Tuesday, February 6, 2024

Feb 7 Wed - Sense of responsibility in the work entrusted to us

 

Feb 7 Wed
Each of us has a specific task within the plans of God.
When our Lady told the servants at the wedding feast of Cana: “Do whatever he tells you," Christ said to them: "Fill the jars with water." And they filled them up to the brim. They probably did not understand why they were given this instruction, and only learned of its effectiveness after the miracle had been worked. But they did what they were told, and they did it well. In order to perform the miracle, God made use of their work, which was unimportant in itself, but which was done well and carefully: up to the brim.

God relies on us, his creatures, to carry out his plans. And within those plans, within the work which God is accomplishing in the world, each of us has a small part to play, like these servants at the wedding feast. Jesus wishes to transform the water of temporal reality, all our human endeavor, into something of supernatural value.

Our work may be hard, and even quite demanding at times. Yet the love of Christ is urging us on, as St Paul reminds us. God looks for our prompt, generous response. He expects us to plan ahead, to be orderly, and to make good use of our time, so that we manage to do all that we should, and so fulfill our share of the work.

“Your responsibility should make you vigilant, like the sentry on duty, on whom the safety of a large part of an army may depend. Ours is an army of Christians fighting a marvelous war of Peace and Love. Even when a soldier is exhausted, he doesn't let himself be overcome by sleep."

That is how we should watch, without losing our good spirit, nor the supernatural strength of our divine Christian vocation. We show this loving vigilance in the jobs assigned to us, and working with a spirit of initiative and enterprise. That is how we will be effective in carrying out the work which God has entrusted to us.

Each should often ask himself: "Am I really doing all I can?"

We feel an even greater sense of responsibility when we realize that the work entrusted to us is not an isolated task, but fits into a much larger undertaking. We are not separate pieces. There should be fraternity in the Church, and human solidarity in the world.

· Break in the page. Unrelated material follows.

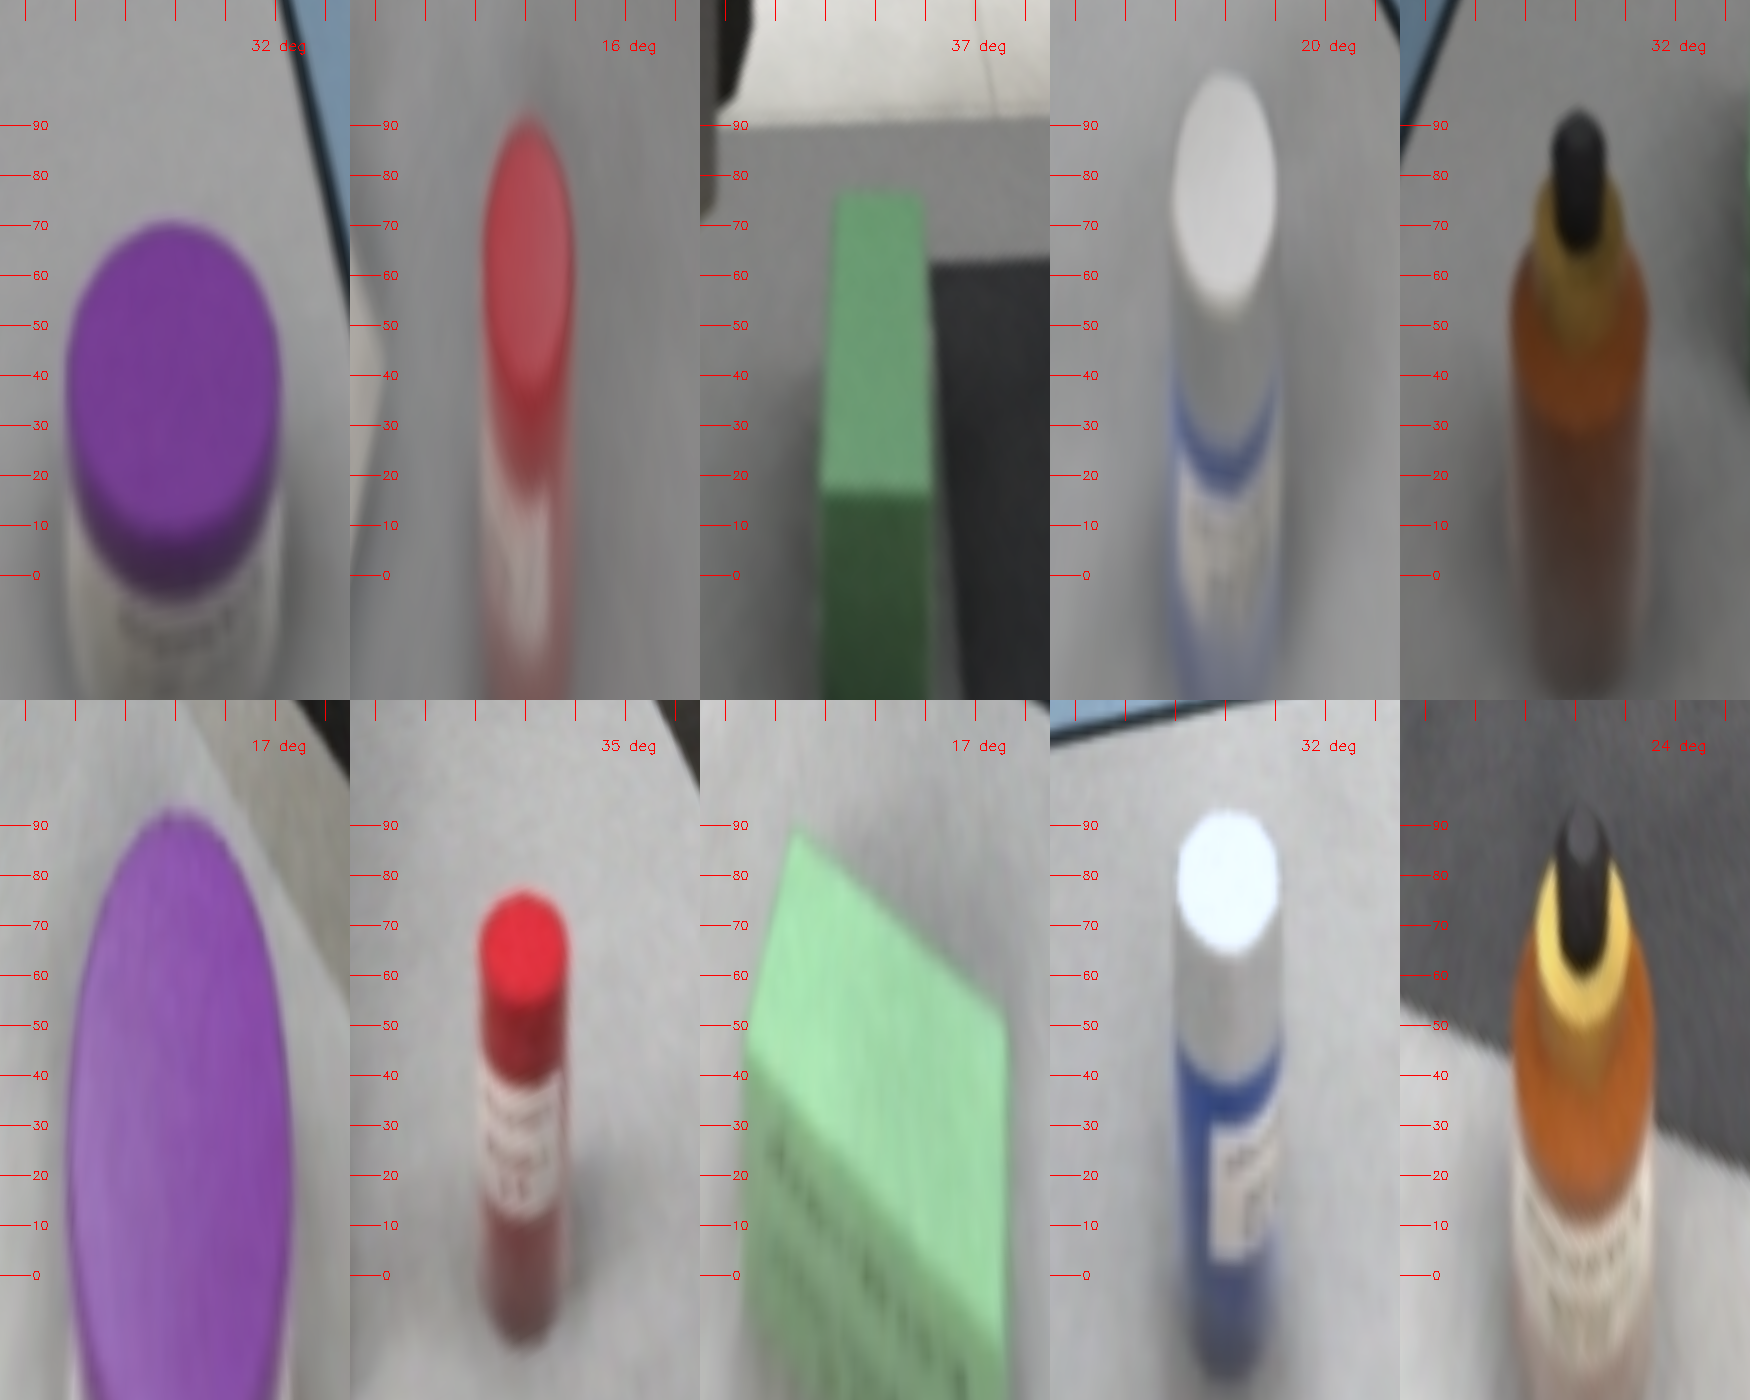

“Despite your own passions and failings, the divine weight of caring for the holiness of the others falls on each of us; and we have on our shoulders the weight, which is equally divine, of protecting the holiness of the Church, and the sublime obligation of cooperating in the task of winning souls for God, a work which is so great that at the beginning it is hardly noticed, but which has no limits. How many great things depend upon us!"